Many items associated with Chinese life and ritual but bearing Arabic inscriptions were made for the domestic market, as there is no evidence of such goods being exported to the Middle East. The fashion prevailed during the reign of the 16th century Emperor Zhengde (r. 1506–1521), when Muslim administrators held considerable power at court and even influenced the Emperor to convert to Islam.[5] Non-Muslim scholars were also interested in such bronzes, being fascinated by the exotic foreign script. Arabic inscriptions continued to be used on artefacts during the 17th and 18th centuries, when Muslims in China became increasingly isolated from the rest of the Islamic world. The Manchu rulers of the Qing dynasty (1644–1911), however, permitted worship at many mosques in large cities, with particularly important ones in Beijing, Xi’an, Hangzhou and Guangzhou.[6]

[1] See examples in Khalili, Nasser D. The Timeline History of Islamic Art and Architecture. London: Worth Press, 2005, pp. 34–35.
[2] Ruyi means 'as you wish' in Chinese, so they have a good-luck connotation in East Asia.

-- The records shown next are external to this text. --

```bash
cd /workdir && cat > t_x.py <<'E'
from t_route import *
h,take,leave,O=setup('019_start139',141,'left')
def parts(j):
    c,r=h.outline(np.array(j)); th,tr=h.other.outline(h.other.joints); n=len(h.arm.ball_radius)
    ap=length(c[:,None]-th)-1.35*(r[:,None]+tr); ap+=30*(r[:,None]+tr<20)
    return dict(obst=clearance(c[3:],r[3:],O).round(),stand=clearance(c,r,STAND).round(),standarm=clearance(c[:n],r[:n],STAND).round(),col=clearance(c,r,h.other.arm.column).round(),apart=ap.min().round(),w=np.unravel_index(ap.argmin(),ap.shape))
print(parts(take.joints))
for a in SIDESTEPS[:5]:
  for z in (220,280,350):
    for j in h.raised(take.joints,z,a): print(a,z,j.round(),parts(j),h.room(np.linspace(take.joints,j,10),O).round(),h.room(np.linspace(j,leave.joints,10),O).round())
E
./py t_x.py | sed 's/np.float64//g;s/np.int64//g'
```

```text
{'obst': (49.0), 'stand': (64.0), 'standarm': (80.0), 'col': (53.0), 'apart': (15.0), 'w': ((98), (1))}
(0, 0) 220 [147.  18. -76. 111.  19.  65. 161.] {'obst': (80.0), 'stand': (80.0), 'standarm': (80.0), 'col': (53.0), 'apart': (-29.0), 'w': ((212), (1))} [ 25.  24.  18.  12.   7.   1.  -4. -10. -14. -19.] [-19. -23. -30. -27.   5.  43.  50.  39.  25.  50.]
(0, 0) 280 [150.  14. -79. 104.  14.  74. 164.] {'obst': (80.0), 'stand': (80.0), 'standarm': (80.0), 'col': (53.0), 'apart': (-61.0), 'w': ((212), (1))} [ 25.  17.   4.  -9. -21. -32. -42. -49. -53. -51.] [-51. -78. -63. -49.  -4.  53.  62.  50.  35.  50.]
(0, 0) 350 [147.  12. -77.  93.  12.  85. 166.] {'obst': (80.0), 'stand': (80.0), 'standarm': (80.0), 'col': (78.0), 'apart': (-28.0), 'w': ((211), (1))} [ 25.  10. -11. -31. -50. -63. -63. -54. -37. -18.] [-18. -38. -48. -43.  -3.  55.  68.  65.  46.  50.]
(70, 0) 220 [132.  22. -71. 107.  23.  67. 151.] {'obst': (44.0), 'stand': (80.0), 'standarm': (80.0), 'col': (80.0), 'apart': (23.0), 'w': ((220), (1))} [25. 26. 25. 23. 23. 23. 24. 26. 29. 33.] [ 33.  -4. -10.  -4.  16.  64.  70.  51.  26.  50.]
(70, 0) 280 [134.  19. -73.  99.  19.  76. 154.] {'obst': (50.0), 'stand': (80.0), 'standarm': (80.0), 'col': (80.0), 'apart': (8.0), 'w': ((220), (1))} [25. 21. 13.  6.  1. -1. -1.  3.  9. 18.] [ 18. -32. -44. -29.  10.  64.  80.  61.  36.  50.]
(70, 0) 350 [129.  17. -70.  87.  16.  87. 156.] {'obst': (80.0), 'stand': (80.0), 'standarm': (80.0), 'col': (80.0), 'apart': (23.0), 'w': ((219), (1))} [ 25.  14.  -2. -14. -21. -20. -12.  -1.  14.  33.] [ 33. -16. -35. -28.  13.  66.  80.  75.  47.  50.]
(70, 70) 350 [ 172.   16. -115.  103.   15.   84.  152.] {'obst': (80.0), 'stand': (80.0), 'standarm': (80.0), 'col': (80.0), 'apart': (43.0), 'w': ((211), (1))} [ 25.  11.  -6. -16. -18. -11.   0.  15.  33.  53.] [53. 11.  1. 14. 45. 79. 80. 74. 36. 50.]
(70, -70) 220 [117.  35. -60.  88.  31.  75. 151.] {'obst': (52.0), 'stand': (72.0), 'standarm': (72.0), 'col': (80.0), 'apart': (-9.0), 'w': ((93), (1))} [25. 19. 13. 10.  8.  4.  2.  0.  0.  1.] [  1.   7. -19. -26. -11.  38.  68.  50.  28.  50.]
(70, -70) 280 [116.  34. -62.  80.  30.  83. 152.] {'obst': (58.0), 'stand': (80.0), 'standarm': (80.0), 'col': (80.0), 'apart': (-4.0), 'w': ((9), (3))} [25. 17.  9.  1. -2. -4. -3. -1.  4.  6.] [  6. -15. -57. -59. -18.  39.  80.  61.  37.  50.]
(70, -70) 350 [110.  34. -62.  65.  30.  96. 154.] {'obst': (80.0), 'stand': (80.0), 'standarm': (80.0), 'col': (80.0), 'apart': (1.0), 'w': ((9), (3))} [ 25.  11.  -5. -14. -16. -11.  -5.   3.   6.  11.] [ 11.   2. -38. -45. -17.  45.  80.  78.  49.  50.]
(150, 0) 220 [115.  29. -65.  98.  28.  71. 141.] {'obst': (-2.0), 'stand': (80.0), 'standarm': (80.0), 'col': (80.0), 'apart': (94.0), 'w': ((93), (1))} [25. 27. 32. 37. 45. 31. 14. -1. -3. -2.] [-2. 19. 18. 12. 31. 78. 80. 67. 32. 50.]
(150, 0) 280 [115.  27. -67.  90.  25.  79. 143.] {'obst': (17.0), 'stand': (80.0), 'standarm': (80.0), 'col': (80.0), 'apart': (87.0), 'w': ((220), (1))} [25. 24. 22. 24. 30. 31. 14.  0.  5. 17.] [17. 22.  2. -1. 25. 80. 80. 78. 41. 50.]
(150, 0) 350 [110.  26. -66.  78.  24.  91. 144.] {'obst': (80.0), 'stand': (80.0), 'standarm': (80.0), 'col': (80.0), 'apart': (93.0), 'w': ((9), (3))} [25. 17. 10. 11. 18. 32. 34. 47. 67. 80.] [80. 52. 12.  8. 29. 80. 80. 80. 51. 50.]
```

[3] Can be viewed https://discover.durham.ac.uk/discovery/fulldisplay?docid=alma991010503862307366&context=L&vid=44DUR_INST:VU1&lang=en&search_scope=MUSECOLL&adaptor=Local Search Engine&tab=MUSECOLL&query=any,contains,DUROM.1973.1
[4] For a vessel cast in a similar copper-zinc alloy and with seal script Xuande reign mark in the Victoria and Albert Museum, dated 16th–18th century, see Kerr, Rose. Later Chinese Bronzes. London: Bamboo Publishing, 1990, pp. 34–36.
[5] Harrison-Hall, Jessica. Ming Ceramics in the British Museum. London: The British Museum Press, 2001, pp. 192–199.
[6] Hung, Tak Wai. Redefining Heresy and Tolerance: Governance of Muslims and Christians in the Qing Empire before 1864. Hong Kong: Hong Kong University Press, 2024.